A crise financeira do RS e seus componentes, análise do economista da FEE Liderau dos Santos Marques Junior, é o destaque da capa da Carta de Conjuntura de outubro, divulgada nesta quarta, 14, na FEE. O artigo apresenta três componentes da crise das finanças públicas do Estado, a longo, médio e curto prazo.

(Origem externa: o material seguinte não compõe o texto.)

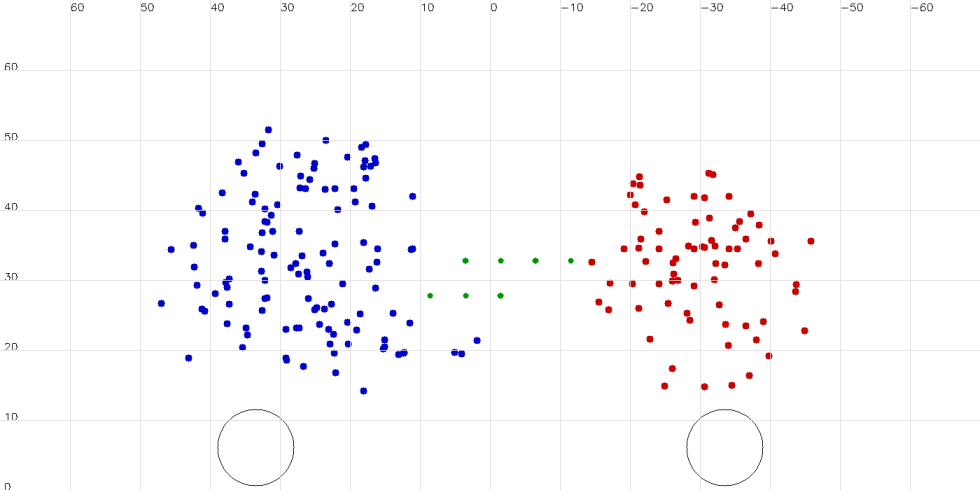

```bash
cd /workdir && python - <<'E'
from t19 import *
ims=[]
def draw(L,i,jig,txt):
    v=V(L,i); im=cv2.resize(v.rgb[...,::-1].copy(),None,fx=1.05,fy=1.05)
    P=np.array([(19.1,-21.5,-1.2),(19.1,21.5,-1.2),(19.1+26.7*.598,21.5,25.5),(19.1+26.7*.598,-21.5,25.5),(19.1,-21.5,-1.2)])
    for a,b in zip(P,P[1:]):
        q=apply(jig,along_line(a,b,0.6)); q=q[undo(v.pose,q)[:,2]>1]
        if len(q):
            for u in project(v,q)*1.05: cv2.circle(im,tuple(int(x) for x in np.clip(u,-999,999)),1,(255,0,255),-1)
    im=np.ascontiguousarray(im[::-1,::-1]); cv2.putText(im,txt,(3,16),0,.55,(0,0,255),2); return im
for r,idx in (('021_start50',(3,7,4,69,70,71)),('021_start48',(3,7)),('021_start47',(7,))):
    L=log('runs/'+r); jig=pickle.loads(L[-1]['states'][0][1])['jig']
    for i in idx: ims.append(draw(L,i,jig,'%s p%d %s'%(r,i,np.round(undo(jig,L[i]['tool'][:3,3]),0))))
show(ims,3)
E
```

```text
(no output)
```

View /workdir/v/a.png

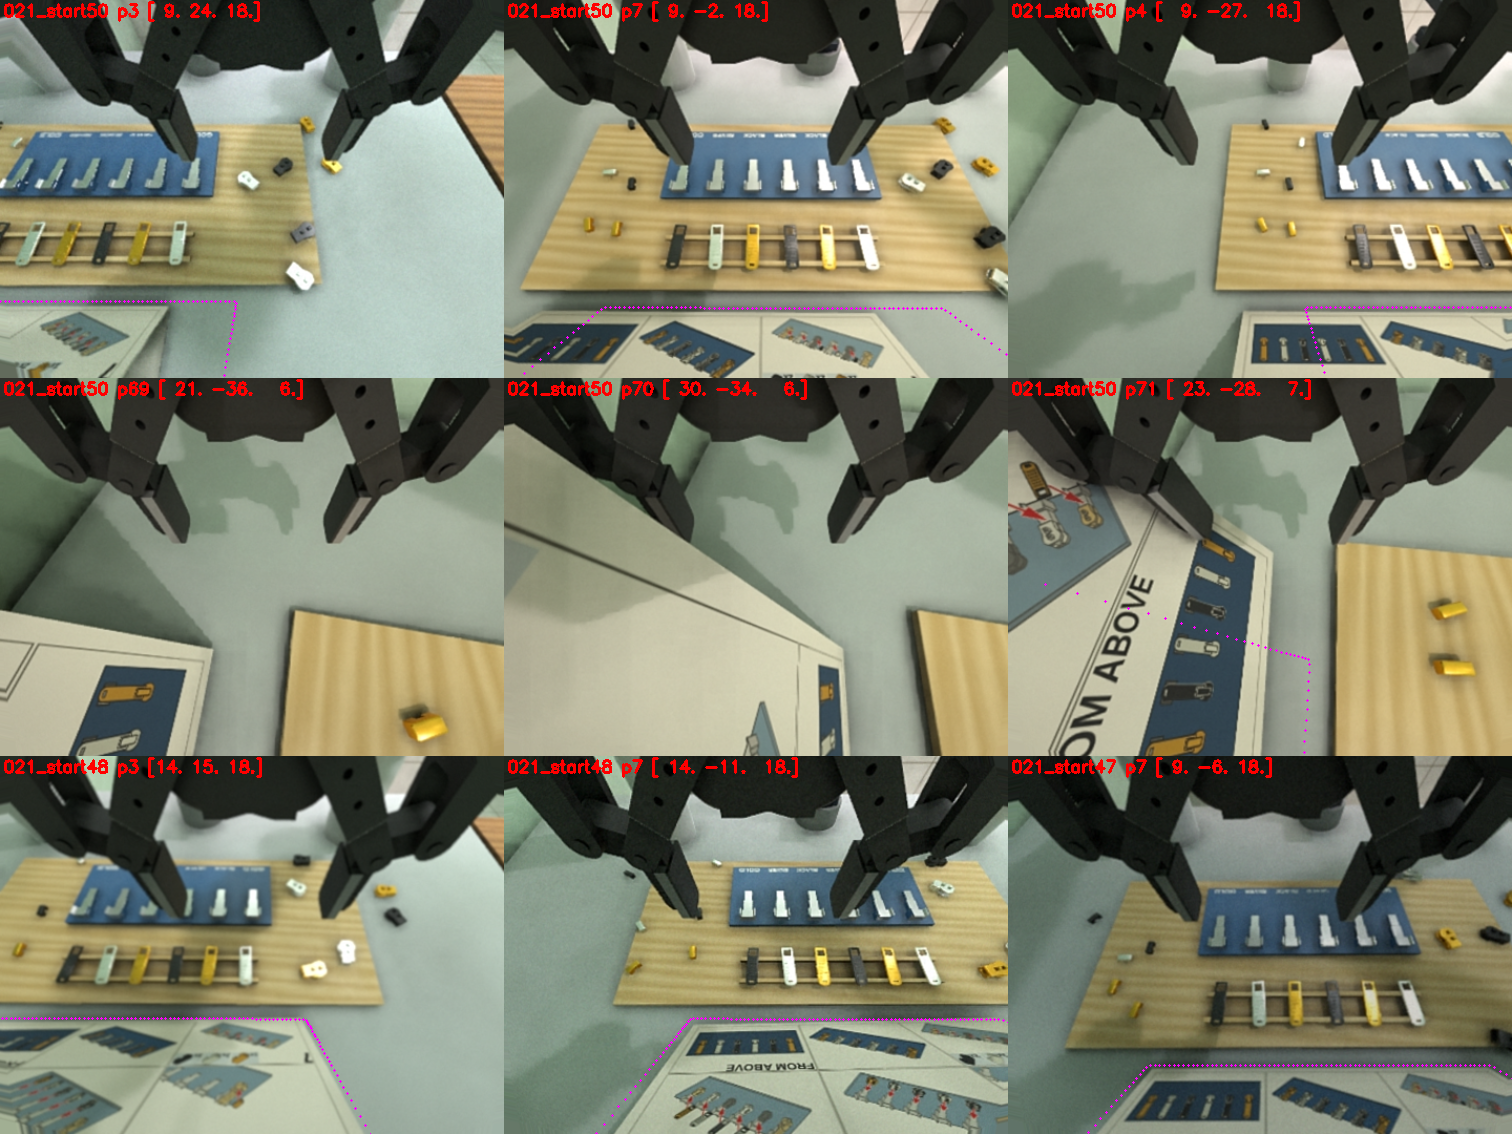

A dívida acumulada ao longo de décadas seria o elemento de longo prazo; a deterioração fiscal ocorrida nos últimos anos, o componente de médio prazo e, a curto prazo, a recessão econômica que afeta negativamente a arrecadação tributária estadual. De acordo com o estudo, até abril de 2015, o Estado acumulou  uma dívida pública que totalizou R$ 62 bilhões, o equivalente a 18,7% do PIB estadual. Para o pesquisador, a razão fundamental do elevado nível de endividamento são os sucessivos déficits orçamentários ao longo de mais de 40 anos. “Ano após ano os gastos orçamentários superaram as receitas orçamentárias. O déficit estrutural da previdência estadual é importante fator a pressionar as contas públicas no longo prazo. O problema de se ter uma dívida elevada é a obrigação de se despender um montante expressivo de recursos no serviço da dívida – em 2014, os gastos com juros e amortização somaram R$ 3,3 bilhões (11,5% da Receita Corrente Líquida)”, aponta Liderau. Segundo o economista, serão necessários vários anos para retomar o superávit primário e o que mais pesou para o atual quadro foi a postura fiscal adotada no médio prazo que teria negligenciado o controle do crescimento da dívida pública estadual. “Se as metas de superávit primário tivessem sido ao menos cumpridas, as condições das contas públicas seriam outras para enfrentar situações como a de uma forte crise econômica”, afirma.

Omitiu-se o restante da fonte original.